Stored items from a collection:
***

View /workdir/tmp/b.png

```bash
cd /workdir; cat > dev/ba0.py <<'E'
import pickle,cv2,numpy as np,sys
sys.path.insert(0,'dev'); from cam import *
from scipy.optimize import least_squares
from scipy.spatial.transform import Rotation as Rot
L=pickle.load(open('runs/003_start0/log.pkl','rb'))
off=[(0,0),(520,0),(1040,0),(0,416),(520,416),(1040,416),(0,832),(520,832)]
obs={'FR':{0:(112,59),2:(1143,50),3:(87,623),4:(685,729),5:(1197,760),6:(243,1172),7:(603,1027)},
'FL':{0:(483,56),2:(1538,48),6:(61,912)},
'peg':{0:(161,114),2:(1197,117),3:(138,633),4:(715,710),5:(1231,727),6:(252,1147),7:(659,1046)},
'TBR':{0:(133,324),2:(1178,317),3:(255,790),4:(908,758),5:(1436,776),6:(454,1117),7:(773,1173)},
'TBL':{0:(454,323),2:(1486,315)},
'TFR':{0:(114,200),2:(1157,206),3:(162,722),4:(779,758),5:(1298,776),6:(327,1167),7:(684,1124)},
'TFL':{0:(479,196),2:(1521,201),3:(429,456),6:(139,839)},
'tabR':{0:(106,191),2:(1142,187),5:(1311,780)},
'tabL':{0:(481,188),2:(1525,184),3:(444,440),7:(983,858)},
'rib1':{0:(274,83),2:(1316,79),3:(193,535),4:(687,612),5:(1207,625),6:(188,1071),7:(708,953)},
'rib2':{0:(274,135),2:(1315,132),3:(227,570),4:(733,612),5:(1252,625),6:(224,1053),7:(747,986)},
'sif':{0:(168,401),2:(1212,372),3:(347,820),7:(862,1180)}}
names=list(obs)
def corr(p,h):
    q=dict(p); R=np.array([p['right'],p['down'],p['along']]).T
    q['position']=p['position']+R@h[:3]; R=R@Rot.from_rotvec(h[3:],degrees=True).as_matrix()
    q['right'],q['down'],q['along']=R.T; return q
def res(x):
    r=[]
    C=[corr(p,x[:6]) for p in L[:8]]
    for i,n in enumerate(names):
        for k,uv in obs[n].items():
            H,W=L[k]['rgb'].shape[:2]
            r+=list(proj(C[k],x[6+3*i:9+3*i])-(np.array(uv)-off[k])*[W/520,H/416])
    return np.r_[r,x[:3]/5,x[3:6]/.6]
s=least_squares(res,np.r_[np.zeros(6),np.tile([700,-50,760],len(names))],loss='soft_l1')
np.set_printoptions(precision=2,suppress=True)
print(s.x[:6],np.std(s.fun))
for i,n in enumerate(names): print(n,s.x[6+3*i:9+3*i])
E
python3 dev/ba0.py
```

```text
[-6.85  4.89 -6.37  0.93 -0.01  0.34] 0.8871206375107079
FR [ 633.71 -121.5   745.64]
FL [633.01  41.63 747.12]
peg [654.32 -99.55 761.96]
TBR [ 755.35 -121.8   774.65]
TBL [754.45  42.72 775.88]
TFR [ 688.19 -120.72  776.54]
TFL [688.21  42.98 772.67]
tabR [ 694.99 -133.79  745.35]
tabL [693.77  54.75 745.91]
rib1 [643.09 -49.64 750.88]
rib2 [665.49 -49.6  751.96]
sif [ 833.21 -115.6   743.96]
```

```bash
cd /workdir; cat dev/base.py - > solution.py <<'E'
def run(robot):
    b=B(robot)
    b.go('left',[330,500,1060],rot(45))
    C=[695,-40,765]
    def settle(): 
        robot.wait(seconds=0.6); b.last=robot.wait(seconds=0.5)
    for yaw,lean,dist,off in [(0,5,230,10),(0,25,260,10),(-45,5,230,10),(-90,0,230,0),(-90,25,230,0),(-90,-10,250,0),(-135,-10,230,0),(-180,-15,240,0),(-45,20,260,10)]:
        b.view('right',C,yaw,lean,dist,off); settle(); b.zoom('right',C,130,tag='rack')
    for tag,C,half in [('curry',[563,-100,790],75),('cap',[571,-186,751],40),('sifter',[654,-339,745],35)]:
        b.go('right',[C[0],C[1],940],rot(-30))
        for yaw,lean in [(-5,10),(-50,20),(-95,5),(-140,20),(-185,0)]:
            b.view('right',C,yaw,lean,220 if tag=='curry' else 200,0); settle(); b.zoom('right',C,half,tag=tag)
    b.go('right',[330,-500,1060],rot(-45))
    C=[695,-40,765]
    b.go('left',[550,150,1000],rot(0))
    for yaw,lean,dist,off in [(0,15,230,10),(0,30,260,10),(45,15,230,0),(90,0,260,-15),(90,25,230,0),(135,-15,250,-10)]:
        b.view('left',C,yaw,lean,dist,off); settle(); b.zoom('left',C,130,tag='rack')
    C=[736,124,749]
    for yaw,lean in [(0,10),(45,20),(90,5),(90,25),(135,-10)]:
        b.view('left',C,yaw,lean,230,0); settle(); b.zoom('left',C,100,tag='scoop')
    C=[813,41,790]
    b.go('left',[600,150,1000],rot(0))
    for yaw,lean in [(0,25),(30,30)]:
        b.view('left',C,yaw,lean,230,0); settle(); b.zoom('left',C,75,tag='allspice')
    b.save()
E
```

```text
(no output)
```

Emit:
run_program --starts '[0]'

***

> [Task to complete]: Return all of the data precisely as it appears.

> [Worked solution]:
View /workdir/tmp/b.png

```bash
cd /workdir; cat > dev/ba0.py <<'E'
import pickle,cv2,numpy as np,sys
sys.path.insert(0,'dev'); from cam import *
from scipy.optimize import least_squares
from scipy.spatial.transform import Rotation as Rot
L=pickle.load(open('runs/003_start0/log.pkl','rb'))
off=[(0,0),(520,0),(1040,0),(0,416),(520,416),(1040,416),(0,832),(520,832)]
obs={'FR':{0:(112,59),2:(1143,50),3:(87,623),4:(685,729),5:(1197,760),6:(243,1172),7:(603,1027)},
'FL':{0:(483,56),2:(1538,48),6:(61,912)},
'peg':{0:(161,114),2:(1197,117),3:(138,633),4:(715,710),5:(1231,727),6:(252,1147),7:(659,1046)},
'TBR':{0:(133,324),2:(1178,317),3:(255,790),4:(908,758),5:(1436,776),6:(454,1117),7:(773,1173)},
'TBL':{0:(454,323),2:(1486,315)},
'TFR':{0:(114,200),2:(1157,206),3:(162,722),4:(779,758),5:(1298,776),6:(327,1167),7:(684,1124)},
'TFL':{0:(479,196),2:(1521,201),3:(429,456),6:(139,839)},
'tabR':{0:(106,191),2:(1142,187),5:(1311,780)},
'tabL':{0:(481,188),2:(1525,184),3:(444,440),7:(983,858)},
'rib1':{0:(274,83),2:(1316,79),3:(193,535),4:(687,612),5:(1207,625),6:(188,1071),7:(708,953)},
'rib2':{0:(274,135),2:(1315,132),3:(227,570),4:(733,612),5:(1252,625),6:(224,1053),7:(747,986)},
'sif':{0:(168,401),2:(1212,372),3:(347,820),7:(862,1180)}}
names=list(obs)
def corr(p,h):
    q=dict(p); R=np.array([p['right'],p['down'],p['along']]).T
    q['position']=p['position']+R@h[:3]; R=R@Rot.from_rotvec(h[3:],degrees=True).as_matrix()
    q['right'],q['down'],q['along']=R.T; return q
def res(x):
    r=[]
    C=[corr(p,x[:6]) for p in L[:8]]
    for i,n in enumerate(names):
        for k,uv in obs[n].items():
            H,W=L[k]['rgb'].shape[:2]
            r+=list(proj(C[k],x[6+3*i:9+3*i])-(np.array(uv)-off[k])*[W/520,H/416])
    return np.r_[r,x[:3]/5,x[3:6]/.6]
s=least_squares(res,np.r_[np.zeros(6),np.tile([700,-50,760],len(names))],loss='soft_l1')
np.set_printoptions(precision=2,suppress=True)
print(s.x[:6],np.std(s.fun))
for i,n in enumerate(names): print(n,s.x[6+3*i:9+3*i])
E
python3 dev/ba0.py
```

```text
[-6.85  4.89 -6.37  0.93 -0.01  0.34] 0.8871206375107079
FR [ 633.71 -121.5   745.64]
FL [633.01  41.63 747.12]
peg [654.32 -99.55 761.96]
TBR [ 755.35 -121.8   774.65]
TBL [754.45  42.72 775.88]
TFR [ 688.19 -120.72  776.54]
TFL [688.21  42.98 772.67]
tabR [ 694.99 -133.79  745.35]
tabL [693.77  54.75 745.91]
rib1 [643.09 -49.64 750.88]
rib2 [665.49 -49.6  751.96]
sif [ 833.21 -115.6   743.96]
```

```bash
cd /workdir; cat dev/base.py - > solution.py <<'E'
def run(robot):
    b=B(robot)
    b.go('left',[330,500,1060],rot(45))
    C=[695,-40,765]
    def settle(): 
        robot.wait(seconds=0.6); b.last=robot.wait(seconds=0.5)
    for yaw,lean,dist,off in [(0,5,230,10),(0,25,260,10),(-45,5,230,10),(-90,0,230,0),(-90,25,230,0),(-90,-10,250,0),(-135,-10,230,0),(-180,-15,240,0),(-45,20,260,10)]:
        b.view('right',C,yaw,lean,dist,off); settle(); b.zoom('right',C,130,tag='rack')
    for tag,C,half in [('curry',[563,-100,790],75),('cap',[571,-186,751],40),('sifter',[654,-339,745],35)]:
        b.go('right',[C[0],C[1],940],rot(-30))
        for yaw,lean in [(-5,10),(-50,20),(-95,5),(-140,20),(-185,0)]:
            b.view('right',C,yaw,lean,220 if tag=='curry' else 200,0); settle(); b.zoom('right',C,half,tag=tag)
    b.go('right',[330,-500,1060],rot(-45))
    C=[695,-40,765]
    b.go('left',[550,150,1000],rot(0))
    for yaw,lean,dist,off in [(0,15,230,10),(0,30,260,10),(45,15,230,0),(90,0,260,-15),(90,25,230,0),(135,-15,250,-10)]:
        b.view('left',C,yaw,lean,dist,off); settle(); b.zoom('left',C,130,tag='rack')
    C=[736,124,749]
    for yaw,lean in [(0,10),(45,20),(90,5),(90,25),(135,-10)]:
        b.view('left',C,yaw,lean,230,0); settle(); b.zoom('left',C,100,tag='scoop')
    C=[813,41,790]
    b.go('left',[600,150,1000],rot(0))
    for yaw,lean in [(0,25),(30,30)]:
        b.view('left',C,yaw,lean,230,0); settle(); b.zoom('left',C,75,tag='allspice')
    b.save()
E
```

```text
(no output)
```

Emit:
run_program --starts '[0]'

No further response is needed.